A forte ressonância impressionista que busca uma negociação com as diferenças, traz vibrações ao ar desta escrita, “...mezclando o sobreponiendo en el lienzo los tonos más variados, las notas más incoherentes, y haciendo brotar del conjunto transparencias policromas tales cual las que en la vida nos sorprenden y nos encantan....”, diz em El impresionismo, crítica de arte de 1921(CARRILLO, 2004). Trabalhando a frase com meticuloso carinho, a exemplo de Wilde e seus famosos epigramas, revela cores para as vogais e consoantes: umas lhe parecem claras, outras morenas, todas, porém, a serviço da pureza de uma arte de descoberta. Esculpe, esmalta, grava, pinta as palavras como gemas preciosas prontas a adivinhar o insólito e atestar o caráter de insubordinação que queria o artista para a literatura. No triunfo destes detalhes, a impressão estética ganha corpo e forma a custa de paciência e dedicação, cujo prêmio é o atrevimento próprio da escrita avassaladora característica do movimento decadente. Escrita como a wildiana em que “la nota triunfante de su singularidad es la extremidad en las medias tintas.”( CARRILLO, 2004,p.74).

 Como o notório irlandês – seu amigo pessoal - Carrilo foi um amante da viagem cujas noites que definia como o instante em que “no conocemos aún a nadie; esas noches en las que nos encontramos solos con nosotros mismos...”(CARRILLO, 2004, p.268). A opção por uma vida errante proporcionou a Carrillo uma aplicação singular e imprevista à eternidade em que está mergulhada a letra. Com frases ‘viajantes’, exercita e dá a exercício o pensamento e todas as suas pulsações, tendo a arte como guia e mestre. Em passos de hipnose, esta paixão inquietante revela uma incessante busca por algo “ más frívolo, más sutil, más pitoresco, más poético y más positivo: la sensación” (CARRILLO, 2004, p.265). Na diversidade de pontos captados pela retina, “cada hora del dia, cada capricho del sol, cada cambio de la atmósfera, modifica radicalmente el paisaje. La Naturaleza es sensible y variable como una mujer.” (CARRILLO, 2004, p.266), pode-se perceber o olhar irrequieto e aguçado. Chegar não era o objetivo primordial, o prazer estava na viagem em si, pois, “el que se va no vuelve nunca. Quien vuelve es outro.” (CARRILLO, 2004, p.267) - outro porque ousara entregar-se a movimentos rápidos e inesperados. Admitiu um passo diferente à sua escrita, de retas e curvas visíveis e provocadoras, exaltando a sensibilidade plástica que se dispersa e se concentra permitindo a constatação da eternidade das coisas, percebendo como “minuto por minuto, las luces vesperales van matizando con suavidades acariciadoras los confines de las enramadas...” (CARRILLO, 2004,p.266). Entendia que os trajetos e os enredos envolviam o corpo e, por isso, não se esgotavam. Focalizou, então, o que por ele passava, enfatizando também o ‘entre-corpos’, o ‘entre-imagens’.  Fundiu consciência e inconsciência na superfície do texto. Percebe-se em Carrillo, claramente, o dito e o não-dito como forças transformadoras e eficazes na tecitura das tramas, negociando constantemente com o destino.

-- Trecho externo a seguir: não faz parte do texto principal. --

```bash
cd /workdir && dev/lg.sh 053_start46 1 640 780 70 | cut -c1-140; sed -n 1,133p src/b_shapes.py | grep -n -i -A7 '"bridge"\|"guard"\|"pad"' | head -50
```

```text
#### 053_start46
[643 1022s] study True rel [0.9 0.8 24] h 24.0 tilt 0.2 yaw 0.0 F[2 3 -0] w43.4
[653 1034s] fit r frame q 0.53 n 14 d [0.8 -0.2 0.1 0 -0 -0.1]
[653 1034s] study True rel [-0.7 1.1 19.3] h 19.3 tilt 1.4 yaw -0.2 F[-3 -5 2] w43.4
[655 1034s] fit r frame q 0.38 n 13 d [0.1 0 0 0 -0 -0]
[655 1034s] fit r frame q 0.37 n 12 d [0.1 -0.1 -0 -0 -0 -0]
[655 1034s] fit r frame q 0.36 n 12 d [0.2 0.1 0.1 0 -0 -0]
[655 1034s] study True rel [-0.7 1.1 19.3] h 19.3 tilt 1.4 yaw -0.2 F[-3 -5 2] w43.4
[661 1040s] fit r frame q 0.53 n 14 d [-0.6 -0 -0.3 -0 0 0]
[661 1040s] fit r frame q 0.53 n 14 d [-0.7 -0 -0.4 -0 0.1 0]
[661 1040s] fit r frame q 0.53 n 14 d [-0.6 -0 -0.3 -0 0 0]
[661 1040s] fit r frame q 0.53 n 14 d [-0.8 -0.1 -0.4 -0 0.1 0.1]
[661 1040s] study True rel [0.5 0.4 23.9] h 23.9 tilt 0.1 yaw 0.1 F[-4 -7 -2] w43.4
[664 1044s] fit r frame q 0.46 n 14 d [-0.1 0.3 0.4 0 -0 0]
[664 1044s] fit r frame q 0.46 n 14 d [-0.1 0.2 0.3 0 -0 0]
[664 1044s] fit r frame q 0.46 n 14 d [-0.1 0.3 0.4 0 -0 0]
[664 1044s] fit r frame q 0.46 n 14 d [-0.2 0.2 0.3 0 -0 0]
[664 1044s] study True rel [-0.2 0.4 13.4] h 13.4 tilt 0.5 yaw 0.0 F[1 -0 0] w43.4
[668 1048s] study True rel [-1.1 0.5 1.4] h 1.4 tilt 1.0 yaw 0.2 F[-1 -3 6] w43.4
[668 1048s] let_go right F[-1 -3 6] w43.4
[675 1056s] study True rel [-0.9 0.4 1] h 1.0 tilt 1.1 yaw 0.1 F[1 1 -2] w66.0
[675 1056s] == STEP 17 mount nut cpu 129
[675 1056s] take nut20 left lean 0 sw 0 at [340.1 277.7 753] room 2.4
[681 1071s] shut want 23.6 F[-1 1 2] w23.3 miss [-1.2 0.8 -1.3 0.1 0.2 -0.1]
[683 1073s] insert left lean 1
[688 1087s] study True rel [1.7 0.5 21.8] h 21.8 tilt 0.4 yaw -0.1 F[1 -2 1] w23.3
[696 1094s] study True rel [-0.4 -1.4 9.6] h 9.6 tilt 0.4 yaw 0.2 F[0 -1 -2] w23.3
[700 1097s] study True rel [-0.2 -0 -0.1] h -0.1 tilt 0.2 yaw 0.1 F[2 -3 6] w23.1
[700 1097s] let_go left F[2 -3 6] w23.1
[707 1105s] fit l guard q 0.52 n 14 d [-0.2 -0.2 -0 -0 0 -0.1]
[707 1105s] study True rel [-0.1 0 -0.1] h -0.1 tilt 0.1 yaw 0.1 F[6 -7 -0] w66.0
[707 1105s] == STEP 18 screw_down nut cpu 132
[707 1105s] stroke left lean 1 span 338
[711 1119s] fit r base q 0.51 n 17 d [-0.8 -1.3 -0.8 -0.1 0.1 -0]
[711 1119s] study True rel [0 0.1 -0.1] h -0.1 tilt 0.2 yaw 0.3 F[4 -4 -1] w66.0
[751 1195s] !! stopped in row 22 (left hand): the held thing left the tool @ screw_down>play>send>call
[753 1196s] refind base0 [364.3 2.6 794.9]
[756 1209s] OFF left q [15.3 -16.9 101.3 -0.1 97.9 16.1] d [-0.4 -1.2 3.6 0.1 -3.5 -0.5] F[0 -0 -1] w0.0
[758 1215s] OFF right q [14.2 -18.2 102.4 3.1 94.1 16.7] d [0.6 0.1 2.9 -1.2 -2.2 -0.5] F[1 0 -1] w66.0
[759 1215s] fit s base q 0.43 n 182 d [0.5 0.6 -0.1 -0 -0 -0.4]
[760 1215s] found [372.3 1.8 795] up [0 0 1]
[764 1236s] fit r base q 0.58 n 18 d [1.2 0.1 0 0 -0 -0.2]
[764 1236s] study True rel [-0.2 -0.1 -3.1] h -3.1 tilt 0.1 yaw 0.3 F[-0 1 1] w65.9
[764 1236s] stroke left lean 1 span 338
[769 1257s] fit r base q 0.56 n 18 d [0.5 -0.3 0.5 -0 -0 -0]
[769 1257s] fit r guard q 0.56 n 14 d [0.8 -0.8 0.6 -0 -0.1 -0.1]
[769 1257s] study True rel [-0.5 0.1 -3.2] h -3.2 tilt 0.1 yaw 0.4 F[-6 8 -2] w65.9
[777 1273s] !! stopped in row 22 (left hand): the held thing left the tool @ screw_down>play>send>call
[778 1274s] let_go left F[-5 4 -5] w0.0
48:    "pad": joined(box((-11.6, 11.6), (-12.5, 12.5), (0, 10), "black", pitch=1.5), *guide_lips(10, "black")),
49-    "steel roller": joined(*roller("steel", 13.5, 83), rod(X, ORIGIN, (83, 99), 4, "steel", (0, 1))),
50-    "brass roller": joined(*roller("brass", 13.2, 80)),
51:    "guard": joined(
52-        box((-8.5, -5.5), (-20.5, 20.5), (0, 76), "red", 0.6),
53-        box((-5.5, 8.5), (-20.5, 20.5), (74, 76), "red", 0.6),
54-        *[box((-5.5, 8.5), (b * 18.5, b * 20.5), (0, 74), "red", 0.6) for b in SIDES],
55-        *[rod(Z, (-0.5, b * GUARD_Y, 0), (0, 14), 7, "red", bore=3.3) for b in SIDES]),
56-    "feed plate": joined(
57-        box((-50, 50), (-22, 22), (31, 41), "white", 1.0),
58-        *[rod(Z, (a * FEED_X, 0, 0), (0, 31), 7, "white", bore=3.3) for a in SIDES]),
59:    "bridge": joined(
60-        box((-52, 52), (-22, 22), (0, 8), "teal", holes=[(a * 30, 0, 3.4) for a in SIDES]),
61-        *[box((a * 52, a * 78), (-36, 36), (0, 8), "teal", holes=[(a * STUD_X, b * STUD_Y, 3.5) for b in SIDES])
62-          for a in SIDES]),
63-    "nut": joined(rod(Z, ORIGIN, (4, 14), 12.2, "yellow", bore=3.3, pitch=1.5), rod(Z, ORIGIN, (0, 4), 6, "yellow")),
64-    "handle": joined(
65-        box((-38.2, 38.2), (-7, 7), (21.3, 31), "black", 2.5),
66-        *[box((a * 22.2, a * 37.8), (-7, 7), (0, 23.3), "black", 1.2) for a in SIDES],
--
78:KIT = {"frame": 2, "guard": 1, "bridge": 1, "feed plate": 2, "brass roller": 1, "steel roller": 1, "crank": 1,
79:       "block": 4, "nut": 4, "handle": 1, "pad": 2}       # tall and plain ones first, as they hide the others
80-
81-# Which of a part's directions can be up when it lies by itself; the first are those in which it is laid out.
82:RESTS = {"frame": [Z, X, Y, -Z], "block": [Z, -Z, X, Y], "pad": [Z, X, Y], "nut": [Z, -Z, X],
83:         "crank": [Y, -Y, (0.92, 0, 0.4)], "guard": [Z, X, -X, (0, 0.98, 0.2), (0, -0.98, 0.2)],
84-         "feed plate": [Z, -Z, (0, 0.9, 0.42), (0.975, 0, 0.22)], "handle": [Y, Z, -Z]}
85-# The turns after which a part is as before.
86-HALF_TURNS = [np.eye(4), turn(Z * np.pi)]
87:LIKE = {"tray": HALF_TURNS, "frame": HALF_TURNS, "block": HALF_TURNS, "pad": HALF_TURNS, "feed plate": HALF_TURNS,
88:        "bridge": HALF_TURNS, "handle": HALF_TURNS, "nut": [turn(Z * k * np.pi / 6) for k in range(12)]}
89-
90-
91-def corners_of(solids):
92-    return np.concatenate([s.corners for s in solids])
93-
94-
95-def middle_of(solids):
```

 A marca de ‘andante’ deu a Carrillo oportunidades únicos como em 1895 quando a Real Academia de la Lengua Española o elegeu Acadêmico Correspondente Estrangeiro pela Guatemala e 1898 quando o então Presidente do país lhe concedeu o cargo de Cônsul em Paris e depois em Hamburgo. O destaque vai para uma publicação de 1913, La sonrisa de la Esfinge, que descreve algumas impressões sobre o Egito. Carrillo acalenta a sedutora atração exercida pelo Oriente para os decadentistas ao dizer que “hay que perderse voluntariamente en el laberinto de las callejuelas estrechas. Hay que adoptar el carácter del sitio con toda su languidez voluptuosa y resignada...Y poço á poço, sin esfuerzo...mi alma se empapa en los eflúvios del extraño ambiente que me rodea...” (CARRILLO, 1913, p.25). E, ao perder-se propositalmente em percursos dedáleos, experimenta sensações das mais surpreendentes: “...nosotros, los hombres del siglo XX, que vivimos en medio de civilizaciones más infelices...con su sensualismo ingenuo y su resignación tranqüila,con su credulidad infantil y su refinamiento artístico...con su tolerancia social y su fantasia religiosa, el Egipto nos parece como el más satisfecho de los pueblos...” (CARRILLO, 1913,p.316). A conclusão deste ‘espírito livre’ não surpreende. Toda a suntuosidade e mistério resgatados da antiga Bizâncio pelos escritores decadentes são por ele aceitos e incorporados ao tecido da escrita. O Oriente se abre, assim, como complemento paradoxal para um olhar de leveza e dinamismo; um olhar que aceita o inexato. A assimilação de todos os elementos da sensualidade se resumiria numa outra perspectiva – junção das partes em um todo harmônico – acentuando a virtualidade para despertar um indivíduo reflexivo e operante: um corpo estranho. Neste mundo marcado pela estesia, tudo estaria em relação, a partir da mutabilidade e da suspensão. Assim, do que se julgava unificado, fluiria uma dança de sonhos digna de quem não aceita calar a agonia da alma amante.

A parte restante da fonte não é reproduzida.